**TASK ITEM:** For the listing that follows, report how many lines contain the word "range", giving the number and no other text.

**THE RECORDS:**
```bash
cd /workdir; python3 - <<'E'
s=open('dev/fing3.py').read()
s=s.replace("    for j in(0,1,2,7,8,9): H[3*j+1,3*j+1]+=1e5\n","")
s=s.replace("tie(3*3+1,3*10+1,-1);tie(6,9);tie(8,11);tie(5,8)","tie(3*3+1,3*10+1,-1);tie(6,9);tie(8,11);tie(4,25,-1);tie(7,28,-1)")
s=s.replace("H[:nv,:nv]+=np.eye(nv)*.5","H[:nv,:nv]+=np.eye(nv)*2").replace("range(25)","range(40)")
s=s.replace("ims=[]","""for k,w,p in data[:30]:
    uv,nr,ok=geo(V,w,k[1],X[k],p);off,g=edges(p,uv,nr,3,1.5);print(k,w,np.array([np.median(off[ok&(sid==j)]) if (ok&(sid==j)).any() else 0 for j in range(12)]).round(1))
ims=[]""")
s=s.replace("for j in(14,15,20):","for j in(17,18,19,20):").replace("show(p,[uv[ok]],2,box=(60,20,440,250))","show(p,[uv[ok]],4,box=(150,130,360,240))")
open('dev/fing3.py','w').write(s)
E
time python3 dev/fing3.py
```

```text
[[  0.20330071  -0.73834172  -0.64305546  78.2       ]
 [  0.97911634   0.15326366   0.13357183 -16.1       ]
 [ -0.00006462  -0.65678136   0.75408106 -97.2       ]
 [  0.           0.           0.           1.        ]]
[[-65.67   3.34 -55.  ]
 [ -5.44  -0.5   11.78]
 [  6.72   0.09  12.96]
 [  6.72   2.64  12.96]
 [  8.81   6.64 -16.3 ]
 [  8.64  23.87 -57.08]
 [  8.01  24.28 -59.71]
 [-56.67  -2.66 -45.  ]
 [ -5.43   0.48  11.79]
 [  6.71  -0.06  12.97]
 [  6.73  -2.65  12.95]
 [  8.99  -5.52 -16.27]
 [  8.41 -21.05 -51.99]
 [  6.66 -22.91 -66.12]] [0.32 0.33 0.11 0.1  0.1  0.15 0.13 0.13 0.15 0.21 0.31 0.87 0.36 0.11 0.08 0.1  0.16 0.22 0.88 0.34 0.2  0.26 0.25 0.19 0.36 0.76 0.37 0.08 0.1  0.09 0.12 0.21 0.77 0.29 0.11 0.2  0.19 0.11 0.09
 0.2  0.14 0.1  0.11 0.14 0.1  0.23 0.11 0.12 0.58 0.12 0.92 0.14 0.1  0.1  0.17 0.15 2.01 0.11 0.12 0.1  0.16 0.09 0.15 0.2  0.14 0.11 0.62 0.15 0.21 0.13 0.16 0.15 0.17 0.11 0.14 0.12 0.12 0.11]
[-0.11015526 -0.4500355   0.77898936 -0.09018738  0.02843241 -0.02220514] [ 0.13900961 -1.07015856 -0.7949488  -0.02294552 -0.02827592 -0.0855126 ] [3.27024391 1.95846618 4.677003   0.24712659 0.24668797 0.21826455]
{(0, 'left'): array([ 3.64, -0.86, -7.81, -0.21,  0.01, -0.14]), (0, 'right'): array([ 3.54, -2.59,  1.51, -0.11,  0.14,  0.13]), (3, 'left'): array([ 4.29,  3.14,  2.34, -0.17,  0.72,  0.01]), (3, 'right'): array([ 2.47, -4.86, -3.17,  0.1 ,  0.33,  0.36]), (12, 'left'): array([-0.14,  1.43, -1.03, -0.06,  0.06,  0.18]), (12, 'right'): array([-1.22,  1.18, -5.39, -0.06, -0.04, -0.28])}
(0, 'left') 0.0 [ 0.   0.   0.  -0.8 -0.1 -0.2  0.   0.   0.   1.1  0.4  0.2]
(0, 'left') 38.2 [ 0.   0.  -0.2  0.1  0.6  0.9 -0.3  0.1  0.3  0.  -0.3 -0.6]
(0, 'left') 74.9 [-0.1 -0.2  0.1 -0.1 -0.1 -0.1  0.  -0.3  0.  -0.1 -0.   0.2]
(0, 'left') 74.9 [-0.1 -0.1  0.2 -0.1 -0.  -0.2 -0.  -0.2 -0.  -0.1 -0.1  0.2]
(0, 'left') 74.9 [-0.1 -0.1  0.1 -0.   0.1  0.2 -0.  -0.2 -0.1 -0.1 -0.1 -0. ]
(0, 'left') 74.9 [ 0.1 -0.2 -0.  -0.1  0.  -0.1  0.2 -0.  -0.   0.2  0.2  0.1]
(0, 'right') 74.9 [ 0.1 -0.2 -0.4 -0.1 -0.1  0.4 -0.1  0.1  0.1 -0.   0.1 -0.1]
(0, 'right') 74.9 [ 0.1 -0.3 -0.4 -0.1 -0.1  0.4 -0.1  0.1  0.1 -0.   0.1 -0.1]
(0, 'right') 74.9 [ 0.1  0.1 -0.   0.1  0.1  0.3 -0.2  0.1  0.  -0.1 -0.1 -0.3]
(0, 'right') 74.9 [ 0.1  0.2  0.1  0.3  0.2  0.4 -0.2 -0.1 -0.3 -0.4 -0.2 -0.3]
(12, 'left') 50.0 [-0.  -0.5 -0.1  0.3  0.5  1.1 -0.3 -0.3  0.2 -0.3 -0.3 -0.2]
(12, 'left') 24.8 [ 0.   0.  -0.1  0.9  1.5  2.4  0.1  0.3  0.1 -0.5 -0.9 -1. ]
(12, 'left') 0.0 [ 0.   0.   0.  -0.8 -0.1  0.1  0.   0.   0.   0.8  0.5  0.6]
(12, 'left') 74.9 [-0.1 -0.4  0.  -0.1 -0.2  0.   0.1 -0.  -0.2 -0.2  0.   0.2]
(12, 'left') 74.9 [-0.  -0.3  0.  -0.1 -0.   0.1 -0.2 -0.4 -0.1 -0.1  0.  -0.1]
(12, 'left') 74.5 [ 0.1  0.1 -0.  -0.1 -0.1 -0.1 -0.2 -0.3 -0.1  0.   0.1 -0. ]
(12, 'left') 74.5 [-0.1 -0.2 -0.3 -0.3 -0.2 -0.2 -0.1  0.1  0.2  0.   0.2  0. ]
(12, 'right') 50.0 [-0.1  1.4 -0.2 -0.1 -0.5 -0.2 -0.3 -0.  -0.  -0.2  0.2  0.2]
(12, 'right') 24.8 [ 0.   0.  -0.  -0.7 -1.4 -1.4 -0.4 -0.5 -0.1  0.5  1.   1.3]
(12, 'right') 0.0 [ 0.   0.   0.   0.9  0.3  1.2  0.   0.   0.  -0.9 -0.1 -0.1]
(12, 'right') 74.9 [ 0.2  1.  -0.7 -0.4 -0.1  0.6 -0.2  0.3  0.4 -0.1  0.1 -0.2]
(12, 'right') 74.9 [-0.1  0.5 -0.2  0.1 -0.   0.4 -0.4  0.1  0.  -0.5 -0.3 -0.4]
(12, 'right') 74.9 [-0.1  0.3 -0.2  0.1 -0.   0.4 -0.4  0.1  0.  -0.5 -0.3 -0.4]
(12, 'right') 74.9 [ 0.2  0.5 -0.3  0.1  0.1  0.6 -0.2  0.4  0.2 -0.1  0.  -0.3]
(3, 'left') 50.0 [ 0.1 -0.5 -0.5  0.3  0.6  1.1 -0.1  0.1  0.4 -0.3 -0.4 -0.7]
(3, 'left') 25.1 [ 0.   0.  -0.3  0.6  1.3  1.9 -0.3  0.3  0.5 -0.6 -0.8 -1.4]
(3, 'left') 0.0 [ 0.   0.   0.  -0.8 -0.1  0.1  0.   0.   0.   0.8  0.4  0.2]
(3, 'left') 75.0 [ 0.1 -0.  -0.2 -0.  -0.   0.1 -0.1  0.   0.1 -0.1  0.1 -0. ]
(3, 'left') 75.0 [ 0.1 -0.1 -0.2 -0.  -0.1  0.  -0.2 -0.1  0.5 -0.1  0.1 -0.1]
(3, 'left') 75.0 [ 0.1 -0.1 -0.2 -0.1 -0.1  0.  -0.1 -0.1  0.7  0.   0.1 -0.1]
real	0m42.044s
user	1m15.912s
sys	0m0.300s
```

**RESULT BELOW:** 2